None of this comes as a surprise, of course. Our training has more than prepared us. Indian submariners are trained in Russia, in a gruelling boot camp that is packed with more than 14 hours of training, six days a week with a five-day break in the year. We sit there studying for as long as we can, then march back to the barracks, shower, sleep, and do it again. Imagine 10 hours per day, learning different components of alloys and engines, followed by exercise (if we’re lucky) and then… surprise, some more studying. We cram four to six years of college-level information into a year. It’s an impressive system in the same way watching a car get compacted in a junkyard is impressive. At the end of it, we are prepared for anything.

I was prepared for hovel-like rooms in which I couldn’t fully stand up, I was prepared for the deadly “ultra-quiet” order where the vessel is put on silent mode, the air conditioners are switched off. I was prepared to lie down for hours, sometimes for days in hot, airless bunkers so that there is pin-drop silence through the vessel. And I was prepared for evacuation.

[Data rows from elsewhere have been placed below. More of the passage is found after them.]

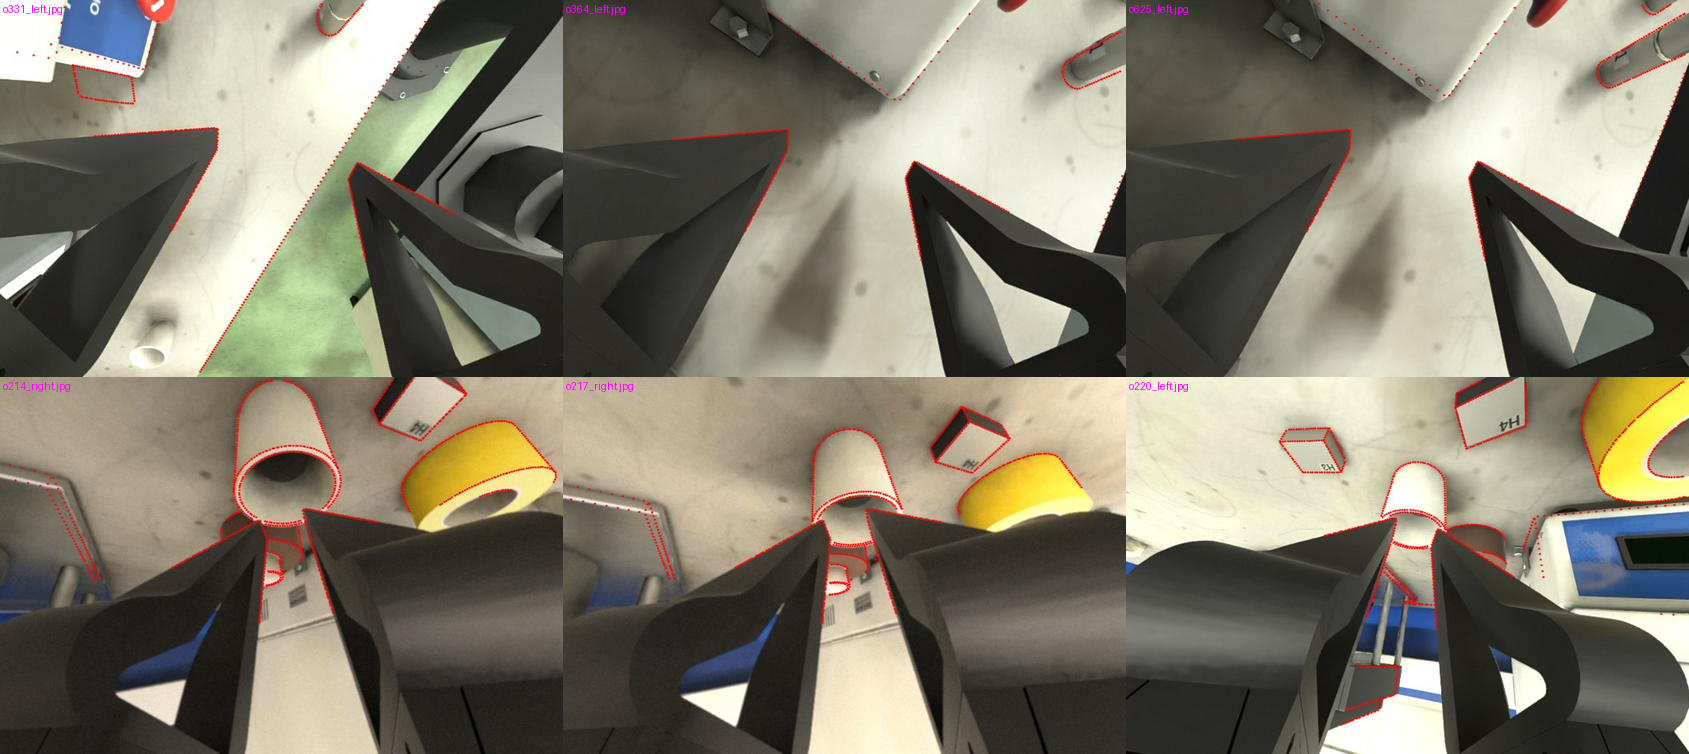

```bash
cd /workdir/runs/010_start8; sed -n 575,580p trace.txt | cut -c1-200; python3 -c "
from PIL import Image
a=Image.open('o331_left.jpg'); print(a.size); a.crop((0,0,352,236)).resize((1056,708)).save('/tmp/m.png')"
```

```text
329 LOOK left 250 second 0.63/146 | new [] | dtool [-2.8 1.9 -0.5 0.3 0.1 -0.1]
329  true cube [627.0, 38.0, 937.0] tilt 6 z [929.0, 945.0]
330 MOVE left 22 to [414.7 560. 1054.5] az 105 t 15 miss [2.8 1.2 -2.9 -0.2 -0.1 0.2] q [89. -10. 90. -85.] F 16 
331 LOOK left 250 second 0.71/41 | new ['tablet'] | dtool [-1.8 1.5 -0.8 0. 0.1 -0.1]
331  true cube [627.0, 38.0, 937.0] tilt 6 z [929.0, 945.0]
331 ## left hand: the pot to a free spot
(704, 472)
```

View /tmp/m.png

Or at least that’s what I told myself as I waited for the technician to give his verdict. As the other men retreated into groups, I stood alone, thinking of my wife back home, as I imagined slipping into my watery grave.

***

That day we didn’t sink, escape, or asphyxiate. After fifteen long and agonising minutes, the technician fixed the leak. The control room remained dry and we lived to fight another day. Three decades passed this way – many more leaks came and went, as did detection threats, botched missions, disease outbreaks, ultra-quiet modes, and I lived through them all.

It’s been three years since I last went underwater. Now, there’s abundant sunlight and oxygen around, but there’s still part of me that longs for those florescent days at sea.